- Born: 30 January 1897 Strasbourg, Alsace-Lorraine, German Empire
- Died: 16 July 1976 Antananarivo, Democratic Republic of Madagascar
- Relatives: Edouard Dieffenbach
- Military career
- Allegiance: France
- Unit: Free French Camel Corps
- Conflicts: World War II
- Awards: Knight of the National Order of the Legion of Honor
- Other work: Planter

= Edouard Dieffenbach =

Édouard Xavier Dieffenbach (30 January 1897 – 16 July 1976) was a French planter and military officer active in the Free French Camel Corps during the Second World War in the theater of East Africa. He was also veteran of the World War I.

== Biography ==
His father, Édouard Dieffenbach, was an accountant in Metz, then German Empire, and his mother was Marie Caroline Koehl, daughter to Louis Xavier Joseph Koehl and Caroline Koehl (nee Gresse). He crossed the front line during the First World War, joining the French Armed Forces. After the war, he settled in Madagascar where he was active as a planter.

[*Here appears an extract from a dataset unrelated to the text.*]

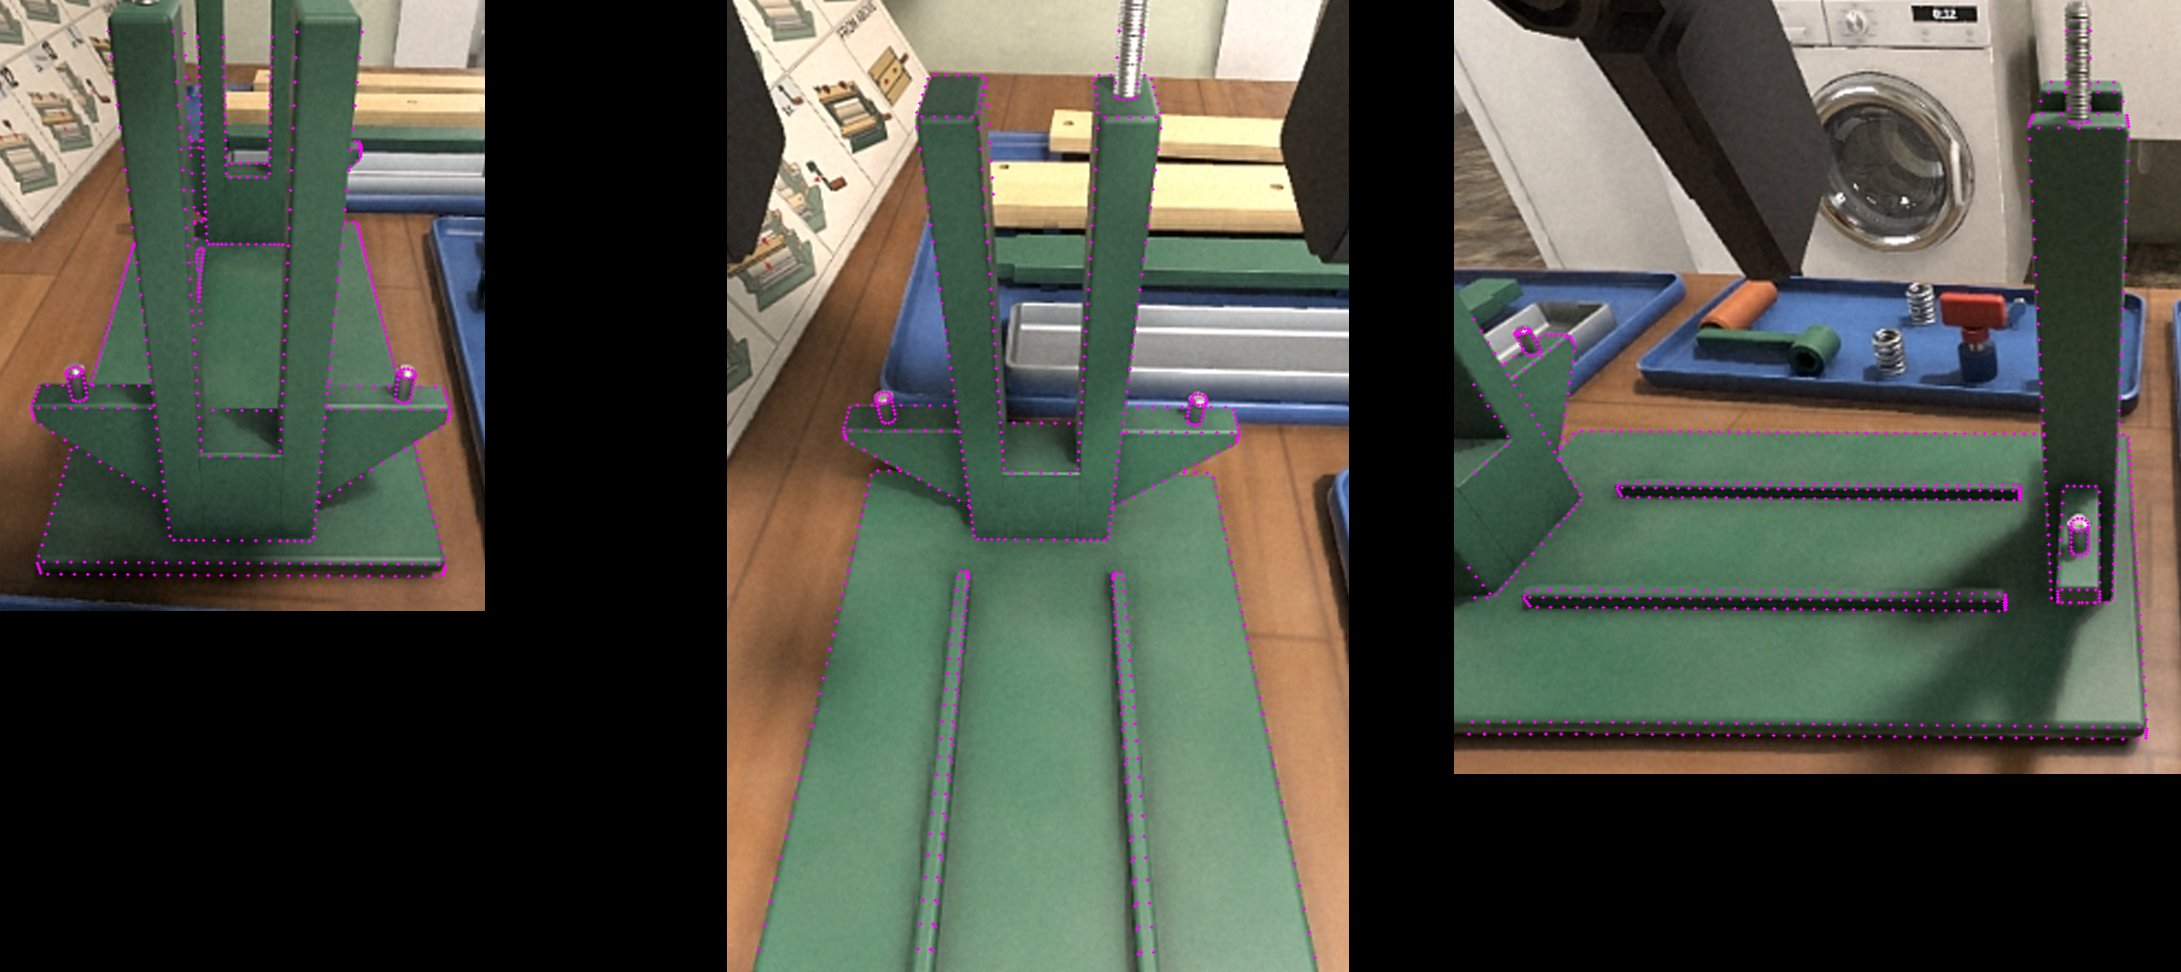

At the outbreak of World War II, he was captured by French forces loyal to the Vichy regime in Madagascar, and all his properties were confiscated. Upon release by the British, he made a long journey to the Horn of Africa, where he enrolled with the first Free French Forces in Somaliland in April 1941, a few weeks after the liberation of the territory by British during the East Africa Campaign. There, he principally associated with the 1re DFL/BM21 land forces.

In Djibouti, Captain Edouard Dieffenbach co-founded a squad of meharist camel cavalry, the Free French Camel Corps (Corps de méharistes français libres), first known as the Free French Camel Platoon (Peloton de méharistes français libres), with an initial strength estimated to about 15-20 camels along with riders of which Dieffenbach was appointed deputy commander. The unit was active from September 1941 to February 1942, fighting notably alongside the British Somaliland Camel Corps and saw action in East Africa.

After the end of the World War II, he returned to Madagascar, and his belongings were returned.